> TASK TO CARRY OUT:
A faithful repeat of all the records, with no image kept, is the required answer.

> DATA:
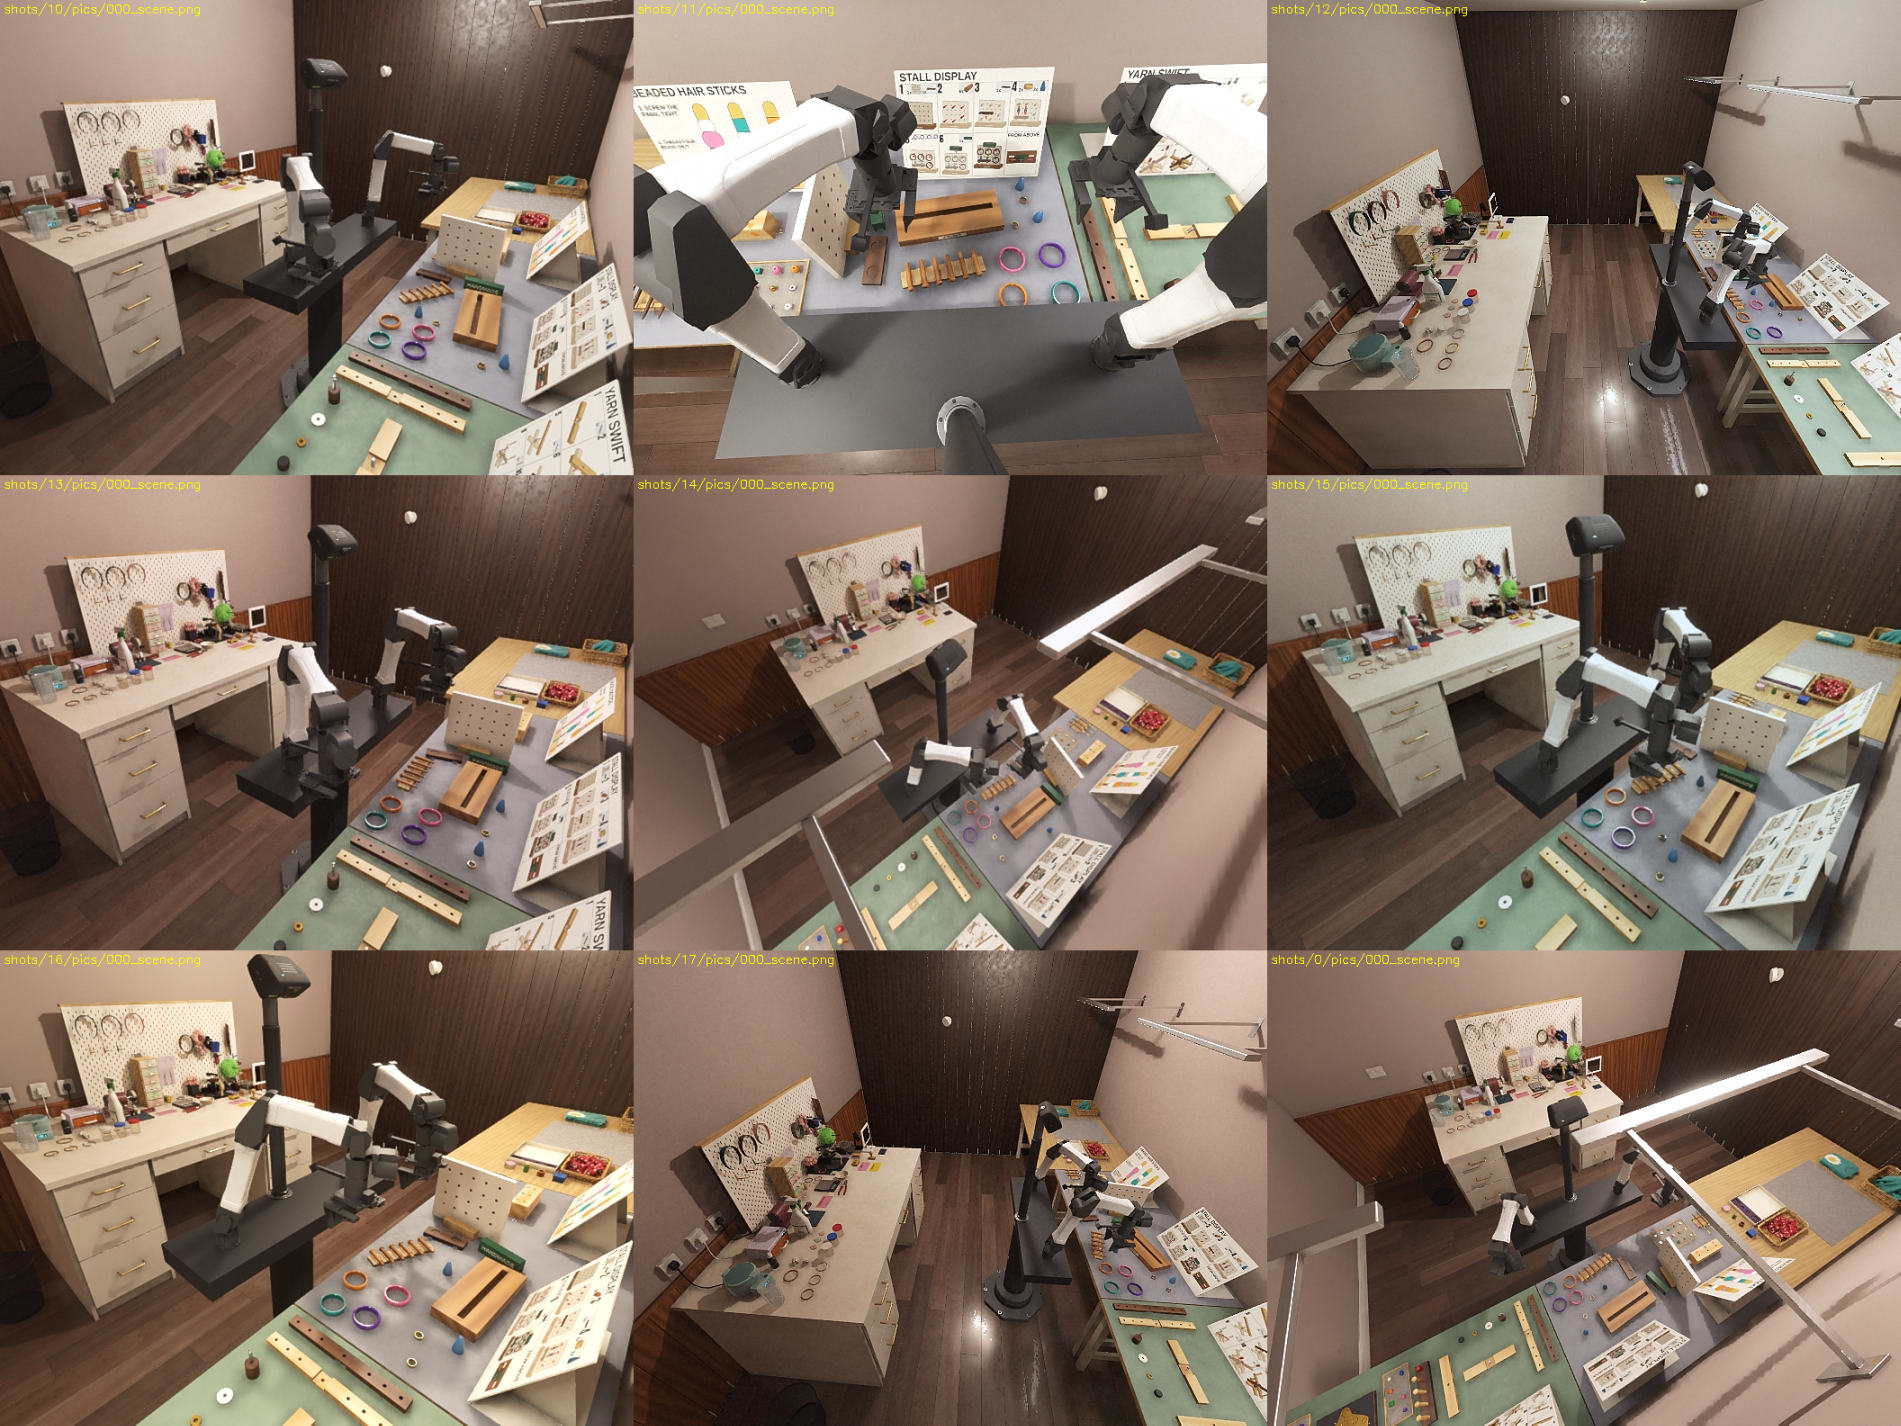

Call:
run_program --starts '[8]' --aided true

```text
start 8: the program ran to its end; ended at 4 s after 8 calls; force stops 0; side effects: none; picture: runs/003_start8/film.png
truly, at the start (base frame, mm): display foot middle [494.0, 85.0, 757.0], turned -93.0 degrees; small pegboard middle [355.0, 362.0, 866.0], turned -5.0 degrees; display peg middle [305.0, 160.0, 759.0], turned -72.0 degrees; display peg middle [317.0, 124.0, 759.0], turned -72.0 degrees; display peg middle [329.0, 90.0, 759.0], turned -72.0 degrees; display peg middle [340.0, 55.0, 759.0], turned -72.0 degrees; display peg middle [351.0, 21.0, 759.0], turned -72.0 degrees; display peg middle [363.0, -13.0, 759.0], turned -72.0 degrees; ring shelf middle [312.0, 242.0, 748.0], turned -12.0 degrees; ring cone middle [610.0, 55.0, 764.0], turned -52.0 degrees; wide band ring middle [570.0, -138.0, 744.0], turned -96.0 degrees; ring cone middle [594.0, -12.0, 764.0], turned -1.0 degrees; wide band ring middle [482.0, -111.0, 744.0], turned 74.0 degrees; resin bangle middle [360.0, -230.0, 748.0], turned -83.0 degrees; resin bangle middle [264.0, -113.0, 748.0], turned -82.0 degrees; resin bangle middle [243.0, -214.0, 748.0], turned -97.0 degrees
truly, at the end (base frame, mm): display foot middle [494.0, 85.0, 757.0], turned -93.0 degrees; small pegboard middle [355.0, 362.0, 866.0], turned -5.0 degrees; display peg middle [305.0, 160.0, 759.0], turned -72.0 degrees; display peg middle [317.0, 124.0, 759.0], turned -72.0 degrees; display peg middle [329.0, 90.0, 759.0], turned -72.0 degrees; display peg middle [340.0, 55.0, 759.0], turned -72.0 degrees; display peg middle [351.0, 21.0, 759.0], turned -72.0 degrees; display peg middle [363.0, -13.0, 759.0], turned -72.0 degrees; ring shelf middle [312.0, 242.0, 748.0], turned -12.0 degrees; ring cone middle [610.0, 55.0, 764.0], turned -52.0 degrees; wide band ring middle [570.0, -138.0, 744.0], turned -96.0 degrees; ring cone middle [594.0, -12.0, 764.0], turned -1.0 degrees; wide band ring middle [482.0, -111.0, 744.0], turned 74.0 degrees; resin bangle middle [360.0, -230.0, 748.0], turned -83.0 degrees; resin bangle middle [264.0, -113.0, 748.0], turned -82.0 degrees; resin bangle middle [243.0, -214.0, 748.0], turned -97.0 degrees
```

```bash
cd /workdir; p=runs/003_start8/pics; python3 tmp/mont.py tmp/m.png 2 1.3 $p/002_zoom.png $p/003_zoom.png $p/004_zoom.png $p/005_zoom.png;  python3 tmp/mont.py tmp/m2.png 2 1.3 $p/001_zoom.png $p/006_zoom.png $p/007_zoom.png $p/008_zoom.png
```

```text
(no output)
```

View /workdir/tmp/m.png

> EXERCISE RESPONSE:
Call:
run_program --starts '[8]' --aided true

```text
start 8: the program ran to its end; ended at 4 s after 8 calls; force stops 0; side effects: none; picture: runs/003_start8/film.png
truly, at the start (base frame, mm): display foot middle [494.0, 85.0, 757.0], turned -93.0 degrees; small pegboard middle [355.0, 362.0, 866.0], turned -5.0 degrees; display peg middle [305.0, 160.0, 759.0], turned -72.0 degrees; display peg middle [317.0, 124.0, 759.0], turned -72.0 degrees; display peg middle [329.0, 90.0, 759.0], turned -72.0 degrees; display peg middle [340.0, 55.0, 759.0], turned -72.0 degrees; display peg middle [351.0, 21.0, 759.0], turned -72.0 degrees; display peg middle [363.0, -13.0, 759.0], turned -72.0 degrees; ring shelf middle [312.0, 242.0, 748.0], turned -12.0 degrees; ring cone middle [610.0, 55.0, 764.0], turned -52.0 degrees; wide band ring middle [570.0, -138.0, 744.0], turned -96.0 degrees; ring cone middle [594.0, -12.0, 764.0], turned -1.0 degrees; wide band ring middle [482.0, -111.0, 744.0], turned 74.0 degrees; resin bangle middle [360.0, -230.0, 748.0], turned -83.0 degrees; resin bangle middle [264.0, -113.0, 748.0], turned -82.0 degrees; resin bangle middle [243.0, -214.0, 748.0], turned -97.0 degrees
truly, at the end (base frame, mm): display foot middle [494.0, 85.0, 757.0], turned -93.0 degrees; small pegboard middle [355.0, 362.0, 866.0], turned -5.0 degrees; display peg middle [305.0, 160.0, 759.0], turned -72.0 degrees; display peg middle [317.0, 124.0, 759.0], turned -72.0 degrees; display peg middle [329.0, 90.0, 759.0], turned -72.0 degrees; display peg middle [340.0, 55.0, 759.0], turned -72.0 degrees; display peg middle [351.0, 21.0, 759.0], turned -72.0 degrees; display peg middle [363.0, -13.0, 759.0], turned -72.0 degrees; ring shelf middle [312.0, 242.0, 748.0], turned -12.0 degrees; ring cone middle [610.0, 55.0, 764.0], turned -52.0 degrees; wide band ring middle [570.0, -138.0, 744.0], turned -96.0 degrees; ring cone middle [594.0, -12.0, 764.0], turned -1.0 degrees; wide band ring middle [482.0, -111.0, 744.0], turned 74.0 degrees; resin bangle middle [360.0, -230.0, 748.0], turned -83.0 degrees; resin bangle middle [264.0, -113.0, 748.0], turned -82.0 degrees; resin bangle middle [243.0, -214.0, 748.0], turned -97.0 degrees
```

```bash
cd /workdir; p=runs/003_start8/pics; python3 tmp/mont.py tmp/m.png 2 1.3 $p/002_zoom.png $p/003_zoom.png $p/004_zoom.png $p/005_zoom.png;  python3 tmp/mont.py tmp/m2.png 2 1.3 $p/001_zoom.png $p/006_zoom.png $p/007_zoom.png $p/008_zoom.png
```

```text
(no output)
```

View /workdir/tmp/m.png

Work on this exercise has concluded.